Veterinarians need to know they are seen, valued, and heard by their professional association.
Across the country, veterinary professionals are doing meaningful, demanding work every day. They are caring for patients, supporting clients, leading teams, mentoring younger colleagues, managing businesses, teaching students, protecting public health, and serving their communities.
I believe AVMA leadership should feel connected to that work.
This pillar is not about criticizing the AVMA. It is about strengthening the relationship between national leadership and the lived realities of daily practice. When veterinarians feel heard, understood, and represented, trust grows. When trust grows, engagement becomes stronger. And when engagement becomes stronger, our profession is better positioned to move forward together.
A Gap Between Leadership and Daily Practice
AVMA does important work on behalf of the profession, but good work does not always translate into connection. Practicing veterinarians need to clearly see how that work relates to the pressures, questions, and decisions they face every day.
Many veterinarians want more than broad messaging. They want to feel that their professional association understands the realities of practice, from workforce strain and client expectations to economic pressure, team challenges, access to care, and uncertainty about the future.

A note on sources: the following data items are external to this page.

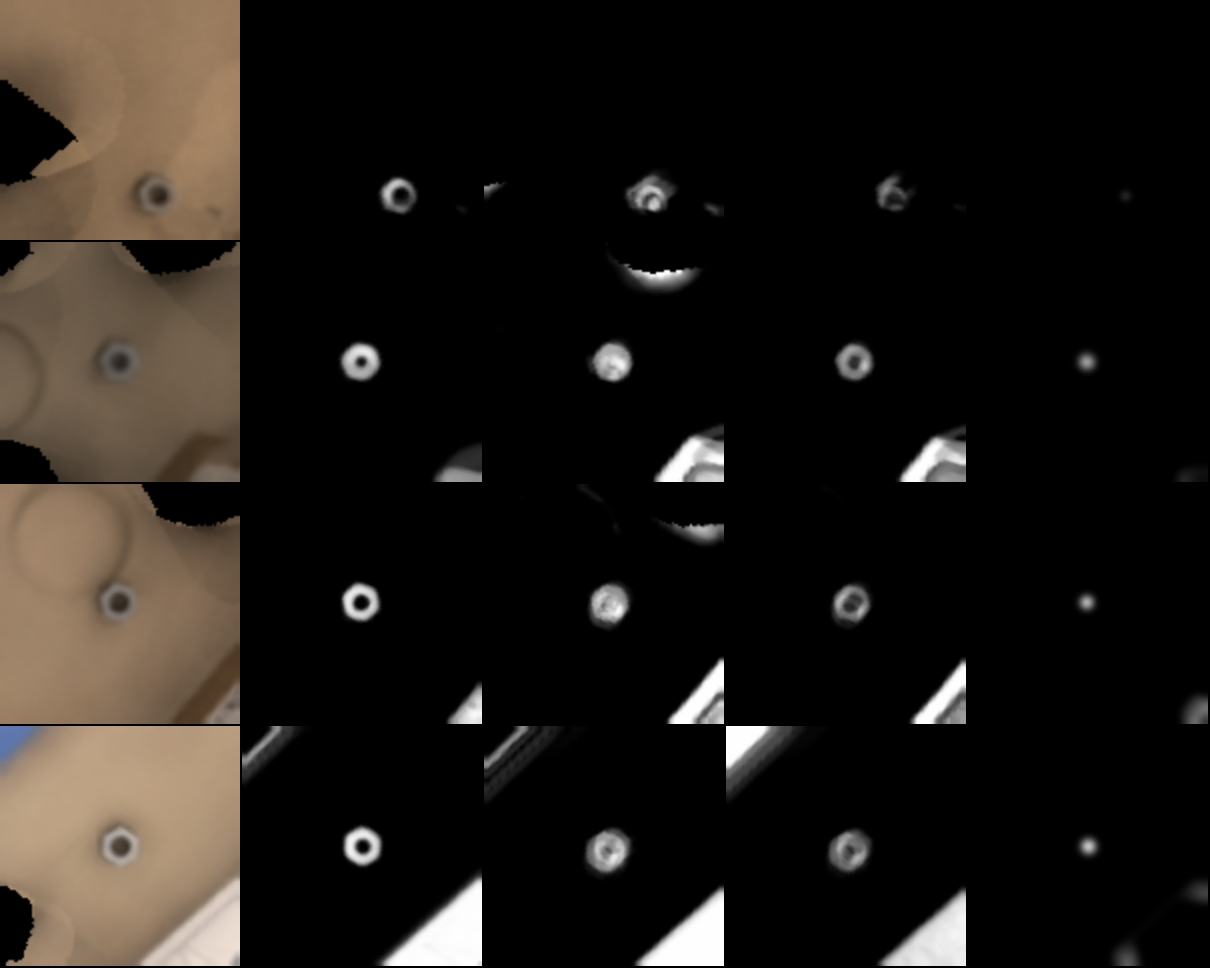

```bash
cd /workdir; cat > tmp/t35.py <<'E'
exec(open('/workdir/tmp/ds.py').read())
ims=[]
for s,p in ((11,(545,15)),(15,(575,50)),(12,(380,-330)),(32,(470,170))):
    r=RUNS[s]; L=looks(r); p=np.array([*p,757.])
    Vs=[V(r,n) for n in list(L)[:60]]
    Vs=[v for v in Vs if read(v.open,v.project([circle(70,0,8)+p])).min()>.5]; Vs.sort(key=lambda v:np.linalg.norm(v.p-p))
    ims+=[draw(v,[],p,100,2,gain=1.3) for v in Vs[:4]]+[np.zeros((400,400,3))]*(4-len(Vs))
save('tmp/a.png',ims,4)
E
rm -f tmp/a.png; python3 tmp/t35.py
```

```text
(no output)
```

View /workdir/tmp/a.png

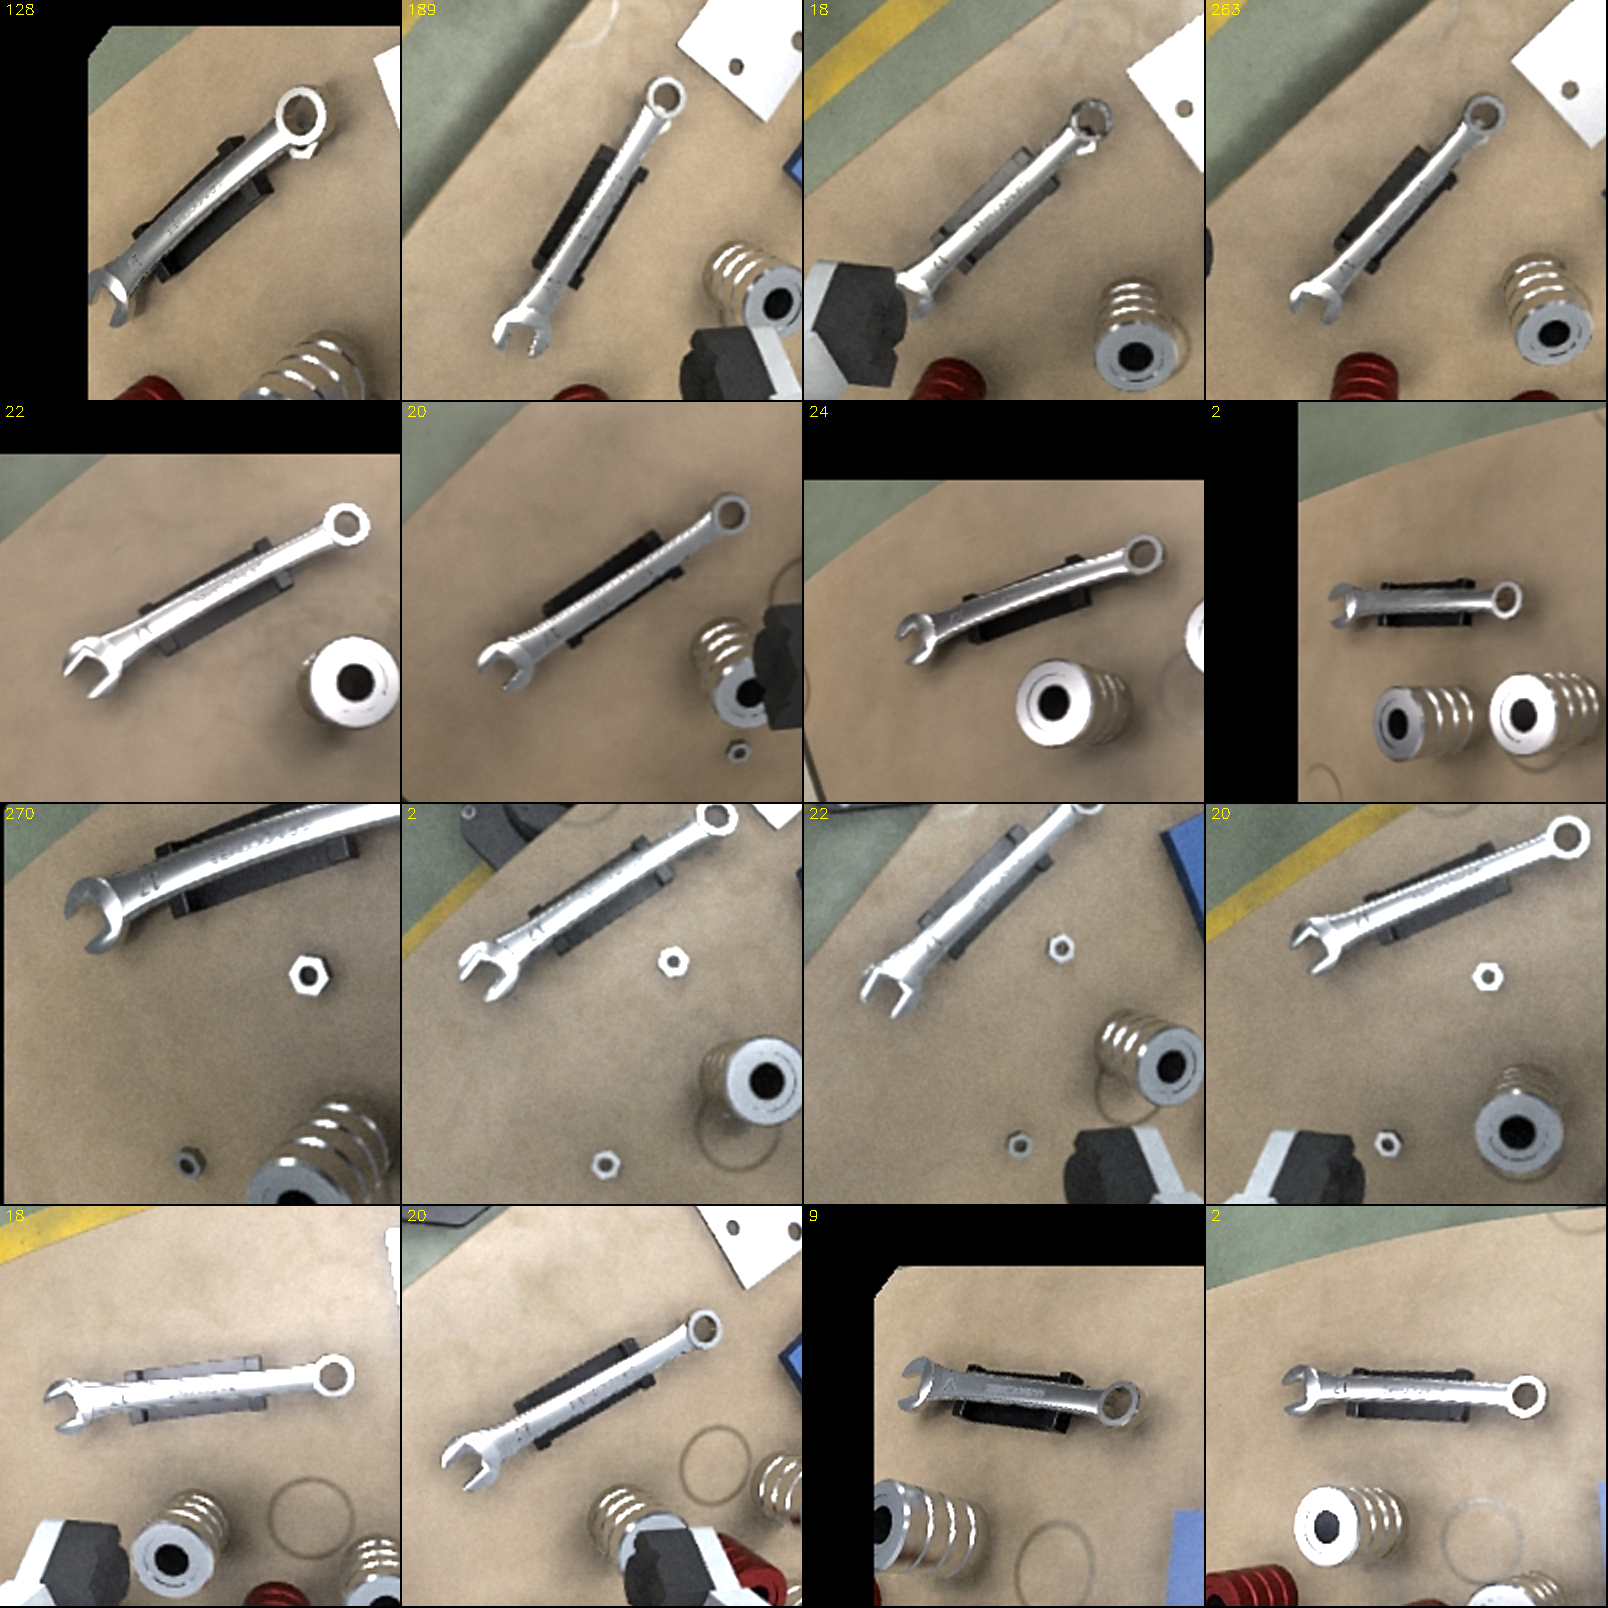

Connection cannot be assumed. It has to be built through presence, communication, transparency, and follow-through.
Key challenges hindering a sustainable profession include:
A gap between national leadership and daily practice realities
Communication that does not always feel clear or relevant at the practice level
A need for greater visibility from leadership
Trust that must be strengthened through transparency and follow-through
Practicing veterinarians who want to know their voices matter
Members who may feel disconnected from the association representing them
When the people within veterinary medicine feel exhausted, unsupported, or unseen, every other goal becomes harder to achieve.
Listening With Purpose.
Responding With Clarity.
I believe leadership begins by showing up.
Sometimes the most meaningful act of leadership is simply being present, listening carefully, and reminding someone that their work matters. As a practicing veterinarian, I know how different leadership feels when it is grounded in real conversations, real settings, and real understanding.
I want to help strengthen the connection between AVMA and practicing veterinarians by encouraging leadership that is visible, responsive, and grounded in the realities of the profession.
My focus includes:
Transparency and follow-through:
Trust grows when people know their concerns have been heard and can see what happens next.
A stronger sense of belonging:
Regardless of location, species focus, career stage, or area of the industry, every veterinary professional should know their voice matters.
Connection Builds Trust
A stronger AVMA begins with stronger relationships.
When leadership listens visibly, communicates clearly, and stays connected to the people it represents, veterinarians are more likely to feel engaged, valued, and confident in the direction of their association.
I believe our profession needs leadership that does not feel distant from practice, but connected to it. Leadership should be present in the conversations that matter, responsive to the people doing the work, and committed to building trust through action.
Veterinary medicine is stronger when its people know they are not carrying the work alone. Reconnecting AVMA with practicing veterinarians is one way we can build a profession that feels more united, more responsive, and more prepared for the future.